Following the murder of Lord Frederick there were a number of memorials proposed to him; the proposal for a pillar or obelisk at Bolton Abbey was first made in September 1882 by electors of the Northern West Riding of Yorkshire parliamentary constituency (for whom Cavendish had been an MP since 1865). The proposal was led by William Foster, owner of the Black Dyke Mills, but he died before the proposal came to fruition. A committee, chaired by Angus Holden was formed to take the idea forward and £2,000 was raised in donations.

Bids for a memorial were sought and the chosen bid was one designed by Manchester architects Thomas Worthington and John Garrard Elgood.

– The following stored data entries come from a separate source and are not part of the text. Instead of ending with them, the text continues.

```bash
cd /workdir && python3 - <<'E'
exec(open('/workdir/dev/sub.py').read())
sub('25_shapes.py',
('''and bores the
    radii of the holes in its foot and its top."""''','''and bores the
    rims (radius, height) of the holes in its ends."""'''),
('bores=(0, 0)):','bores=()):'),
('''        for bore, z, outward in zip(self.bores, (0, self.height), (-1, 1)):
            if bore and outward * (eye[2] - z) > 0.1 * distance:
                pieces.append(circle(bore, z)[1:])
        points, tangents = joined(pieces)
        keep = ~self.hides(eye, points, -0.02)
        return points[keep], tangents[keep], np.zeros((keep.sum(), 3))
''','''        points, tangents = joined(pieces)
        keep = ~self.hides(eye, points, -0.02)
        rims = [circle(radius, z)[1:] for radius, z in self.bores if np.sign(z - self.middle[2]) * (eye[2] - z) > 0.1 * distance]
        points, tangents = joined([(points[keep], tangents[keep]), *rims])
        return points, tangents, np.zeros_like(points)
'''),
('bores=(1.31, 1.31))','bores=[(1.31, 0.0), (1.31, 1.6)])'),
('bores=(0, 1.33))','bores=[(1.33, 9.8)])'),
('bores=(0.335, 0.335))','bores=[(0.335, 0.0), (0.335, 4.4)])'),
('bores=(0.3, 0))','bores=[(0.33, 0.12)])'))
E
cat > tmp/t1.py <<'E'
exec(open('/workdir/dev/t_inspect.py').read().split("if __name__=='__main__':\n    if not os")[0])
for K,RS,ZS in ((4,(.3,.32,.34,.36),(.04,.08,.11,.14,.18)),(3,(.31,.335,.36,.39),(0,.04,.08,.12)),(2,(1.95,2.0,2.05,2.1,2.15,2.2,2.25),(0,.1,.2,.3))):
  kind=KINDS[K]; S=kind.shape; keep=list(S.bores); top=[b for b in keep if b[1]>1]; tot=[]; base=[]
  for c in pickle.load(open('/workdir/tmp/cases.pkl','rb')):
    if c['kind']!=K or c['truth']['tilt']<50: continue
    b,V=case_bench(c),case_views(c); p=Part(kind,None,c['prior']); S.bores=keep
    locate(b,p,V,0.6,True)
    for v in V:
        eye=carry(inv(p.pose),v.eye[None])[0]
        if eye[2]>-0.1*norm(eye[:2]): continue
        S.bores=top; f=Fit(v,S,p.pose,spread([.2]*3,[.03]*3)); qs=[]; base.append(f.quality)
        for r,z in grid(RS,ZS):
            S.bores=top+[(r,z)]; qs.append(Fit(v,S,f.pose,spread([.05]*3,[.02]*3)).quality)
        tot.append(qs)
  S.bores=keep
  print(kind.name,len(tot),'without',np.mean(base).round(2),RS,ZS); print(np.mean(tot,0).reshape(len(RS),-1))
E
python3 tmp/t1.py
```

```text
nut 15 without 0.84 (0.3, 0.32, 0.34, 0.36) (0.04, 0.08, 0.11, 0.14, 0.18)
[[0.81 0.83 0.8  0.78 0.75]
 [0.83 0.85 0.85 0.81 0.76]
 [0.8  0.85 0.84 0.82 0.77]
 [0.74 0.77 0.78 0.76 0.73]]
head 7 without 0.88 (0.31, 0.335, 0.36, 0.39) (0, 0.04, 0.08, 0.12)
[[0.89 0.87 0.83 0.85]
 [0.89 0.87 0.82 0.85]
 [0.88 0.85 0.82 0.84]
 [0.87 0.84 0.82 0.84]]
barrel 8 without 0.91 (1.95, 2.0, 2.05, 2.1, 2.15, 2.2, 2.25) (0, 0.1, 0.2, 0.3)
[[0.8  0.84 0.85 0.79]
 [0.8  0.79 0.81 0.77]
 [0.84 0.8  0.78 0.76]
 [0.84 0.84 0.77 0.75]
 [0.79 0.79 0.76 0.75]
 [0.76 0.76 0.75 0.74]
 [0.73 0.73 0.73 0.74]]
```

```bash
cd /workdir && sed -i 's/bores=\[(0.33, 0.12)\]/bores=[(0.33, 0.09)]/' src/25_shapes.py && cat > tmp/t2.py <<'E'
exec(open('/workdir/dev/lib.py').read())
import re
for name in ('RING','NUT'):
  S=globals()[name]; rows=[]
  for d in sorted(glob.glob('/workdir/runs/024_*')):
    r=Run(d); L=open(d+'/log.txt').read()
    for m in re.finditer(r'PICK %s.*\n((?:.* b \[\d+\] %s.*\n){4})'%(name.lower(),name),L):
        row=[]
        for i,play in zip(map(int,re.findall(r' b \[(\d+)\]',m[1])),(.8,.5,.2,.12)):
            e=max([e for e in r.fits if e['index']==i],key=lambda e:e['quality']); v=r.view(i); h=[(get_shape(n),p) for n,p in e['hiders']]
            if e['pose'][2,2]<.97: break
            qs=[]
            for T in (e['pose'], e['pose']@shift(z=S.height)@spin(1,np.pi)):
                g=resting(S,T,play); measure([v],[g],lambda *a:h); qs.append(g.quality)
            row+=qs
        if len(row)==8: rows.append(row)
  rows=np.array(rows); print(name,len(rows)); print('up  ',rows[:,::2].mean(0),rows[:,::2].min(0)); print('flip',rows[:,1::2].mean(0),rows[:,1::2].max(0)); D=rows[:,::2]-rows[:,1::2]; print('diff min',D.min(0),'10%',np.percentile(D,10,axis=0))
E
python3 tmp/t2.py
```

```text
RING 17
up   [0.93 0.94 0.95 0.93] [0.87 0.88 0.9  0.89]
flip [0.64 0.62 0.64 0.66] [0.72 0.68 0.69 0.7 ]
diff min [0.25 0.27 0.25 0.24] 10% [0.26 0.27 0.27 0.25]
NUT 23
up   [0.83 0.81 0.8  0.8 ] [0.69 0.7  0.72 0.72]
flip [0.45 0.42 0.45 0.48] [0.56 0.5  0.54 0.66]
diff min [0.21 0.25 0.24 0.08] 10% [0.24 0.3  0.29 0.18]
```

The design was for a tall crenellated tower to be sited on South Nab, a promontory overlooking the River Wharfe (). In 1884, the Duke of Devonshire (Lord Frederick's father) notified the committee that objections to the planned tower had been received and that it "would be detrimental to the landscape of the district and mar the beauty of the outline". On the basis of this and also the Duke's own opinion about the unsuitability of the design and location, the committee resolved to find another solution.

Worthington and Elgood came up with a different design, this time for a fountain. The revised design was accepted by the committee and it was resolved to erect the fountain just north of the priory at a location known as Hartington Seat.

==Opening==
Construction work on the fountain completed in 1886 and the formal dedication of the fountain was held on 11 June 1886. Over 500 guests attended the event and the dedication was made by the Marquess of Ripon and responded to by Lord Frederick's younger brother, Lord Edward Cavendish, on behalf of the Cavendish family.

==Description==
Worthington and Elgood's design for the fountain was constructed by Stephenson and Co of Manchester with the carving work conducted by Earp and Hobbs.
The fountain stands approximately 40 ft high and is constructed of local stone in the form of ashlar blocks. Standing on a plinth the fountain is surrounded by six buttresses in a hexagonal plan. A frieze connects the buttresses and is inscribed "This fountain was erected by electors of the West Riding as a tribute to his memory, Frederick Charles Cavendish Born November XXX. MDCCCXXXVI. Died May VI. MDCCCLXXXII". Each buttress has a gargoyle at the level of the frieze and in the parapet above each section of the frieze there is a coat of arms. Two of these are those of the Cavendish family and the other four are the arms of the Lyttleton, Boyle, Clifford and Howard families, all of whom are families in the Cavendish lineage. Above the frieze the memorial is topped with an open lantern. The Leeds Mercury described the architectural style as Gothic.